Si Johan Launer tient tellement à rencontrer Jérôme Lafargue, c'est qu'il est persuadé que ce dernier détient le secret de ses origines. En effet, en 1968 Jérôme Lafargue a fait un séjour à Munich dans la maison du père de Johan; mais le seul souvenir de Jérôme Lafargue au sujet de ce voyage, c'est sa rencontre avec Jana, son épouse.

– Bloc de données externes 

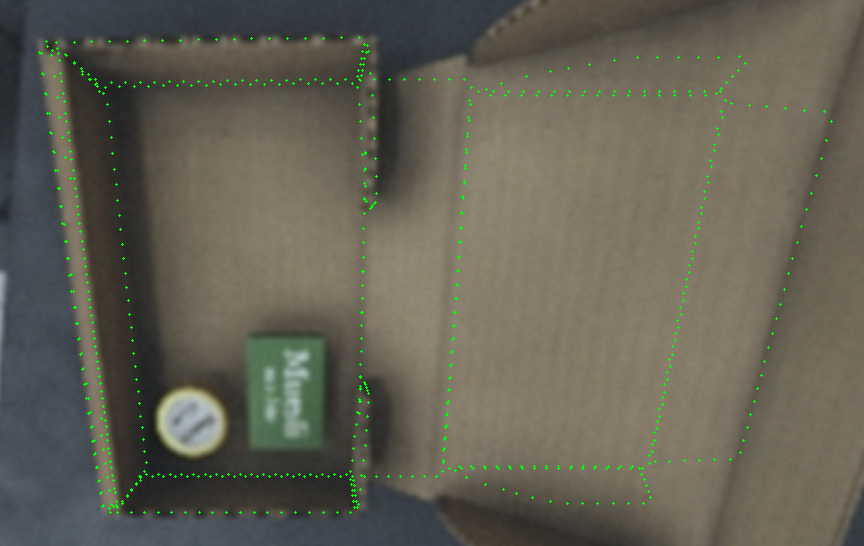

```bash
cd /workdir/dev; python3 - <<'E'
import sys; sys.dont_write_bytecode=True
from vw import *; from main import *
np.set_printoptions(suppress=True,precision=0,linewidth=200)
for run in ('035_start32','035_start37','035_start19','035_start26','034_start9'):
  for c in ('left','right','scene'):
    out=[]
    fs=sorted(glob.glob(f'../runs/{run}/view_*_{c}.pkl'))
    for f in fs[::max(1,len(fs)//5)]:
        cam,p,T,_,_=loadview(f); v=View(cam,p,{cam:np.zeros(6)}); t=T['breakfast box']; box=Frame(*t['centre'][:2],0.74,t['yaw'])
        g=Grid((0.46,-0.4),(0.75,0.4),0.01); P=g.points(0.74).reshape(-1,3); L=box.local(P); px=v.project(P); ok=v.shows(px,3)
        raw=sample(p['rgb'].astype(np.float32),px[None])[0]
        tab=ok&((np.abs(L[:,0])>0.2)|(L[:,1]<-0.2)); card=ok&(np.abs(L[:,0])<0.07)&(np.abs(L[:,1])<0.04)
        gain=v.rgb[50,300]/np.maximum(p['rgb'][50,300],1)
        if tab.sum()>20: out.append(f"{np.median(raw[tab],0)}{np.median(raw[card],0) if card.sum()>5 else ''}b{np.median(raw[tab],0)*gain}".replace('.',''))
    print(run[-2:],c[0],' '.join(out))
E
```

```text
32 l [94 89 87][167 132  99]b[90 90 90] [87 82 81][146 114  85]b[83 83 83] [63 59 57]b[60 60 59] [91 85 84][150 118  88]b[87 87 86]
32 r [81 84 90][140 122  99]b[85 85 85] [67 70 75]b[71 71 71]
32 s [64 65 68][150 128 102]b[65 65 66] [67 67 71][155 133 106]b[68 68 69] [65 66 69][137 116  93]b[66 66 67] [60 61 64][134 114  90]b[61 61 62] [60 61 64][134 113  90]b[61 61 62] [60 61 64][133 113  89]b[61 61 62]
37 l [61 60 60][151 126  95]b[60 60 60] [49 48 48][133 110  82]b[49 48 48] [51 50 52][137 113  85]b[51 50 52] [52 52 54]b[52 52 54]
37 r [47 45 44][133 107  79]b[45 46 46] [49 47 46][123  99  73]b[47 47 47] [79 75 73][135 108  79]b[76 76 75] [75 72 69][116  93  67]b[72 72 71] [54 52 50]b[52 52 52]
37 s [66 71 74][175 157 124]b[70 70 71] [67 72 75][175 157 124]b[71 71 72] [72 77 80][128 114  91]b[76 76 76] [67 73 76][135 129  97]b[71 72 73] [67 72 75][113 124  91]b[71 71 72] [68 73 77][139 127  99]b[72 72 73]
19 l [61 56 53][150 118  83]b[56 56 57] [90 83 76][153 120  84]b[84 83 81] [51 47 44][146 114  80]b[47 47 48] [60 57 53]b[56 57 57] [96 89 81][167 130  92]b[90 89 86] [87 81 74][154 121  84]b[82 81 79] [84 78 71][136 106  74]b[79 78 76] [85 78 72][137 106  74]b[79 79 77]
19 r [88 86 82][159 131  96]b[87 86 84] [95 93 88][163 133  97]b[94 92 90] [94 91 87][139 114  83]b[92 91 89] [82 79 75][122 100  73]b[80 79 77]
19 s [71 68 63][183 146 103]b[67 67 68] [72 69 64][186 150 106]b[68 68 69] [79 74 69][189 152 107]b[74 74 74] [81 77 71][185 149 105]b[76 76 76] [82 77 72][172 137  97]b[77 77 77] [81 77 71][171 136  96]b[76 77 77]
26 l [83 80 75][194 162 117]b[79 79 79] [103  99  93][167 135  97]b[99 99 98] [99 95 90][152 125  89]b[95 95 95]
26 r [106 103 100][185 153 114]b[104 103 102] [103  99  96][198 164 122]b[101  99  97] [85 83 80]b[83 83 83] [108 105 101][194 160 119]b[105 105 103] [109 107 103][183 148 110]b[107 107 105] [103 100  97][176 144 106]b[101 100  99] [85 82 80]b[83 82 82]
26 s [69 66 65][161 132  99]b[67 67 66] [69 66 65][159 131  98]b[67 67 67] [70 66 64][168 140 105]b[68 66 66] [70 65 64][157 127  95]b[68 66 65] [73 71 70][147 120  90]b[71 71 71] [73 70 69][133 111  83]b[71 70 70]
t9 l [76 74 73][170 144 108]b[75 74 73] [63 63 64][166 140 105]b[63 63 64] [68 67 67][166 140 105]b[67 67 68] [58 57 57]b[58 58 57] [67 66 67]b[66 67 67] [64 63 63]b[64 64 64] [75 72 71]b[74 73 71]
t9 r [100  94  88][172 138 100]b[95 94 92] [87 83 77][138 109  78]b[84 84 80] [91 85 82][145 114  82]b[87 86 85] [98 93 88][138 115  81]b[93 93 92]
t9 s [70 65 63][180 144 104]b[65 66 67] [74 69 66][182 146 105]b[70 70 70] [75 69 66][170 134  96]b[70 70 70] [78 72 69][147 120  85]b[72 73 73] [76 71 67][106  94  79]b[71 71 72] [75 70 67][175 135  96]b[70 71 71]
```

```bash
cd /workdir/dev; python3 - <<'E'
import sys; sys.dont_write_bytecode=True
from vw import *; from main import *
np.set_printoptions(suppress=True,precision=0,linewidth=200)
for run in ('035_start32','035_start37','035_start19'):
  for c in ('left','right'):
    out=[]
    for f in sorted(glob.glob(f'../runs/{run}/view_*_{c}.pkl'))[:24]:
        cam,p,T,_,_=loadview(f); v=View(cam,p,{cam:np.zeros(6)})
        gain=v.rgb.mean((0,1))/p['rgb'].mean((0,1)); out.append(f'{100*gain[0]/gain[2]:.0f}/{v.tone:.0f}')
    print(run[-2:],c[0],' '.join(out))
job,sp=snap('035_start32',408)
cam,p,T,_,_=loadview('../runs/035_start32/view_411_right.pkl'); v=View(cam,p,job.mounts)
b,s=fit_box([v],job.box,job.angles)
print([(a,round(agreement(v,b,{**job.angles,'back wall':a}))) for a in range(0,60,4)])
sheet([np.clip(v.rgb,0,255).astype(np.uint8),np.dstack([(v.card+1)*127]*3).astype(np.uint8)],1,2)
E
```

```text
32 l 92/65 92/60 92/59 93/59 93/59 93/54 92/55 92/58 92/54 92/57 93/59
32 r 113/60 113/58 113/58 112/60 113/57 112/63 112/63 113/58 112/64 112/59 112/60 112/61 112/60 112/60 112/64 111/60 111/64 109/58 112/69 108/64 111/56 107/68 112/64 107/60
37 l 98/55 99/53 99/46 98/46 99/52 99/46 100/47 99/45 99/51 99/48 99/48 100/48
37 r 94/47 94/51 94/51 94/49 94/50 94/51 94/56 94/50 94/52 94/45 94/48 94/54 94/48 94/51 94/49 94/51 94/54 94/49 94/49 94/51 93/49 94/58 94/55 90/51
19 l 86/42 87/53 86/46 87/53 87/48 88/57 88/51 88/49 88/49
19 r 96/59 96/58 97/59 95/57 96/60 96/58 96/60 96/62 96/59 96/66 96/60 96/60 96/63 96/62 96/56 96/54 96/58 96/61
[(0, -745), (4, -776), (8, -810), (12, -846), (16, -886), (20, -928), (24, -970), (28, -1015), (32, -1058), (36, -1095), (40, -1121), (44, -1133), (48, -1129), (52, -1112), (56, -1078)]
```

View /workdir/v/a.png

La narration est scindée en deux parties : Eugène Green prend à son compte le présent, tandis que Jérôme Lafargue, à travers son journal intime, nous narre les évènements passés. L'auteur a adopté ici deux styles très différents; on reconnaît dans l'écriture du journal intime la plume d'un amoureux des lettres; les phrases sont amples et fluides. A contrario, toute la narration à la troisième personne est assez froide et minimaliste. A tel point que les dialogues semblent parfois totalement factices.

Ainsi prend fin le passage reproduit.